Black Death, Bubonic Plague or the Black Plague

About the worst disease in world history, the Black Death or Bubonic Plague which killed over 75 million people, beginning in Europe and spreading to all parts of the world in the 14th century.


The scourge of the 14th century, the Black Death or bubonic plague, took a far greater toll of human lives than the "plague" of Pericles, Marcus Aurelius, and the massacres of Hulagu and Tamerlane. From Central Asia the mysterious malady spread around the globe to eliminate half of mankind.

When: 1347 through 1351.

Where: Asia, Europe, Africa, Egypt, Iceland, and Greenland.

The Loss: 75 million people died.

The Disaster: Early reports of the Black Death say it entered Genoa from the Crimea on a Genoese ship; and that it began in China following a tremendous storm that caused unusual atmospheric changes. History records its origin as Central Asia. From there it spread through the civilized world. Since then medical knowledge has lifted the veil of mystery to uncover the culprit.

Black Death is endemic to rodents and transmitted to humans by the common flea. In humans the disease invades the blood, the glands under the arms and in the groin, and causes dark splotches to appear on the skin. Lack of sanitation and sound medical knowledge in the 14th century accounts for repeated epidemics of bubonic plague, cholera, and other diseases. John Richard Green (1837-1883), an English historian, had this to say: "Its ravages were fiercest in the greater towns where filthy and undrained streets afforded a constant haunt to leprosy and fever."

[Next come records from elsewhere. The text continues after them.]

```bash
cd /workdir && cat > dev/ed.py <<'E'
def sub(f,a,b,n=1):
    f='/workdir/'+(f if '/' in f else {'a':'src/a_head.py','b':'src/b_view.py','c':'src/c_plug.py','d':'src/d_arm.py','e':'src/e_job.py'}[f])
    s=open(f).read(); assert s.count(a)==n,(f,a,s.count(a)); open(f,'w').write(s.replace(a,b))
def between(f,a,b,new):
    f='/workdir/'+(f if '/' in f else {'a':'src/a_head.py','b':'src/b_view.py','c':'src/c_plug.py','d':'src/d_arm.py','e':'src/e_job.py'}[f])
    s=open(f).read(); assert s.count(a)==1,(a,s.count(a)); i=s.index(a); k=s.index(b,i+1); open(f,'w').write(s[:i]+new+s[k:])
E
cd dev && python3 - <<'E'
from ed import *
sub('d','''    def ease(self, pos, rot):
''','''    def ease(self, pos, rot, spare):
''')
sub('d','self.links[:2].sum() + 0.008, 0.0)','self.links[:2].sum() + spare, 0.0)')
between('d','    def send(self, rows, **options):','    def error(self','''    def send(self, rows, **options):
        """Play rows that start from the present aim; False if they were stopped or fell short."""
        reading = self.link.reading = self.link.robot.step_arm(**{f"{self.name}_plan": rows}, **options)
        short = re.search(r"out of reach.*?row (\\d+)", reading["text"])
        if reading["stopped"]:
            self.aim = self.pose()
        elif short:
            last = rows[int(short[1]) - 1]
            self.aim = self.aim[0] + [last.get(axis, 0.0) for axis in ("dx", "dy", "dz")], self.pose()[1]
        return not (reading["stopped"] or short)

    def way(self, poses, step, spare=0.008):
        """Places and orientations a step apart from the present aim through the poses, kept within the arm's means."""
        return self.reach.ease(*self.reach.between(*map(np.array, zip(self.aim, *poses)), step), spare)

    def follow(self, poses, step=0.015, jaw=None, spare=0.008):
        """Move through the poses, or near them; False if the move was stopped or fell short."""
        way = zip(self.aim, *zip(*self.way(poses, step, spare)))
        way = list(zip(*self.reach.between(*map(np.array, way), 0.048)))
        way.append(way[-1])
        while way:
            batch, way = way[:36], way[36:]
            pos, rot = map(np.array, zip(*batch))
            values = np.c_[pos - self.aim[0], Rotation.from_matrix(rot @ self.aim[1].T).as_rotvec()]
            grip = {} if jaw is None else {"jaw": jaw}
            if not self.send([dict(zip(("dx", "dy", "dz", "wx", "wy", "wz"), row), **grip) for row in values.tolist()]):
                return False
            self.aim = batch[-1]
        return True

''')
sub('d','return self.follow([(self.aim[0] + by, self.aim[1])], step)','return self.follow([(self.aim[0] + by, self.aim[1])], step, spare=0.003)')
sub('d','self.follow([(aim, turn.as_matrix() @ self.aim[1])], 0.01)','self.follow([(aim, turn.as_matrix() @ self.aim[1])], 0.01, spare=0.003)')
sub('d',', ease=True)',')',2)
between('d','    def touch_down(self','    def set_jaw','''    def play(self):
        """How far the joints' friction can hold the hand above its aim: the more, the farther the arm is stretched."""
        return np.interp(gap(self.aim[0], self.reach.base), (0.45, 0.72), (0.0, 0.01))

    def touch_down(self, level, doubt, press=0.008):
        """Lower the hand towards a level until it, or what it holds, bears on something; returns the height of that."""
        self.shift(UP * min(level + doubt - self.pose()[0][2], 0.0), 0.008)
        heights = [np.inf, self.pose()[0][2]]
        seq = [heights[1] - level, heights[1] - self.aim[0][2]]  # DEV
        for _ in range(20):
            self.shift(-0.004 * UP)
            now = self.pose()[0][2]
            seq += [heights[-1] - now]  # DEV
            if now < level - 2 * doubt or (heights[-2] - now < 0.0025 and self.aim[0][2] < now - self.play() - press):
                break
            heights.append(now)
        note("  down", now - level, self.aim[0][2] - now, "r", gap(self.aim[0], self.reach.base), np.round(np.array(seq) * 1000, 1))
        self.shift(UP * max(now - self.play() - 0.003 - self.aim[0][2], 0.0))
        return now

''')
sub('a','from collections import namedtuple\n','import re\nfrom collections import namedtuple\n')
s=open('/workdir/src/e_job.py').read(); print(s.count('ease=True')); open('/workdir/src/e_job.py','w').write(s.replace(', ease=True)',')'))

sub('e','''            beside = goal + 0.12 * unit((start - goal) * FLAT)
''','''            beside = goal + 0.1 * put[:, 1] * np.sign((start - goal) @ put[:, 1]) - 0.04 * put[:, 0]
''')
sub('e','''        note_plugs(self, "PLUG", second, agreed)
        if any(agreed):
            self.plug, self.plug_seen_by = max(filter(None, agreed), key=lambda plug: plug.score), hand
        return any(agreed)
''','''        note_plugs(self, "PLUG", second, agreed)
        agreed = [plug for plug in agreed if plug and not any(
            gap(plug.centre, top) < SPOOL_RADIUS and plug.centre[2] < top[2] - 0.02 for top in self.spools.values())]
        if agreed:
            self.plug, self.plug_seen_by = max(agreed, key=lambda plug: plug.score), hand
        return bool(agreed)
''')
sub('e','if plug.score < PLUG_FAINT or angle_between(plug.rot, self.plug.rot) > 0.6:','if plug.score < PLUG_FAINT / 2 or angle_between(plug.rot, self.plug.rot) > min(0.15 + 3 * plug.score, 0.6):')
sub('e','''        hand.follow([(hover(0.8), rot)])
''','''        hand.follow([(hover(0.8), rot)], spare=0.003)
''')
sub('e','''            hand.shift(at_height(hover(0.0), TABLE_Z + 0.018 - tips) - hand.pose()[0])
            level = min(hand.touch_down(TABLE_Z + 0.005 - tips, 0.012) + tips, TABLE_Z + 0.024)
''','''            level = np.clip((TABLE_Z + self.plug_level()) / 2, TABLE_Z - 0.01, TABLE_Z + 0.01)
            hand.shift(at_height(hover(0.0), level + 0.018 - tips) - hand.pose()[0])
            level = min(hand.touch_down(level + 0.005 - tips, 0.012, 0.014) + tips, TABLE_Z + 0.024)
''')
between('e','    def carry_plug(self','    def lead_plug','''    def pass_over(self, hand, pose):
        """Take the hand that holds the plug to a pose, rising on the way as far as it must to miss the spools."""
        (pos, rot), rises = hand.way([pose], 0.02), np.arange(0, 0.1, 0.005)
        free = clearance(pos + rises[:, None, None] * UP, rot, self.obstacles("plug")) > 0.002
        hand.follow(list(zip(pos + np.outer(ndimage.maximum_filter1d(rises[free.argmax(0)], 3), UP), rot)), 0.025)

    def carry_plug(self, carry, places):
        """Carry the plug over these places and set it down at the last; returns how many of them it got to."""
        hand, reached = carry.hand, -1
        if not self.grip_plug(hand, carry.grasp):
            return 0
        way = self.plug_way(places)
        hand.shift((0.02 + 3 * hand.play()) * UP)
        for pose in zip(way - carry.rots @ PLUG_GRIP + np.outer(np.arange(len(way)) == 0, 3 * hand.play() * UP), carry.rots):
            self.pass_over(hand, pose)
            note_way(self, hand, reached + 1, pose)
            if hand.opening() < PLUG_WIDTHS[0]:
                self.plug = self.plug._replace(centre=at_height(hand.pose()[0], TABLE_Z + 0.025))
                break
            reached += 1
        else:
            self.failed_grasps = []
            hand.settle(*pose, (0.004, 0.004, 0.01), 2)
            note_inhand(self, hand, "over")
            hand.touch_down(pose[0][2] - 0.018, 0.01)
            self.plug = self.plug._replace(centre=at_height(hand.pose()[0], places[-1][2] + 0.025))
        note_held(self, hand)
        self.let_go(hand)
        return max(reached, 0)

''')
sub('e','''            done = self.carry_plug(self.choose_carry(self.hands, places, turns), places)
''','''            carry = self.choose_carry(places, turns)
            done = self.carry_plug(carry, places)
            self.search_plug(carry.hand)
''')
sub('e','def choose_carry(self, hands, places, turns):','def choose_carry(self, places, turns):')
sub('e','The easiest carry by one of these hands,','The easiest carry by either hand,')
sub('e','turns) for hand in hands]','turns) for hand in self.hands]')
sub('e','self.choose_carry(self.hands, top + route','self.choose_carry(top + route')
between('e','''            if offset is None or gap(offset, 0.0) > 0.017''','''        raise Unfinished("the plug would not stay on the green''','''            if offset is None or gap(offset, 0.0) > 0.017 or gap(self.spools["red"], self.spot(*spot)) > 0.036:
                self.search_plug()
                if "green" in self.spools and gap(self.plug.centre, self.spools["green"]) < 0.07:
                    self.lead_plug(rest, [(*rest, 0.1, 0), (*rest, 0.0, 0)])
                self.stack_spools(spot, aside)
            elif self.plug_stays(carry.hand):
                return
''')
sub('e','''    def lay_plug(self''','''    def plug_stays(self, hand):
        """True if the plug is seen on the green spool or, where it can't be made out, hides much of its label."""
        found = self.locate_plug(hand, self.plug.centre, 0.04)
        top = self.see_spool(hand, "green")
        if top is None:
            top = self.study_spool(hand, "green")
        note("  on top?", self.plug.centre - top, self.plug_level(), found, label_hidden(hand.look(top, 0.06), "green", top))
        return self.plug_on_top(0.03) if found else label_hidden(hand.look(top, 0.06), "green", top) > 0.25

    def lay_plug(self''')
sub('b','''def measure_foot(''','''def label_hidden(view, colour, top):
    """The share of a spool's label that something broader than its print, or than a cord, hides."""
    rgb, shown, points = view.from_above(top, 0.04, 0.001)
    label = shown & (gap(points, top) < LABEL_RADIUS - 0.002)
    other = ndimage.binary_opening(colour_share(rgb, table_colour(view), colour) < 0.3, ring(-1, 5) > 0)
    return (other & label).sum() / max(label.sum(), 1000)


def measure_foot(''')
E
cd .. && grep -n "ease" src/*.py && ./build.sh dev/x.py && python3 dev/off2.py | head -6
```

The island of Cyprus was 1st to succumb to the Black Death in the latter part of 1347. England was hit in early 1348. Two-thirds of the students at Oxford died. One-quarter to 1/2 the population of England perished. In Bristol, victims died faster than the living could bury them.

In a Latin chronicle, Carmelite friar Jean de Venette wrote of the Black Death in France: "The mortality was so great at the Hotel-Dieu in Paris that for a long time more than 500 dead were carried daily on wagons to be buried at the cemetery of St. Innocent of Paris."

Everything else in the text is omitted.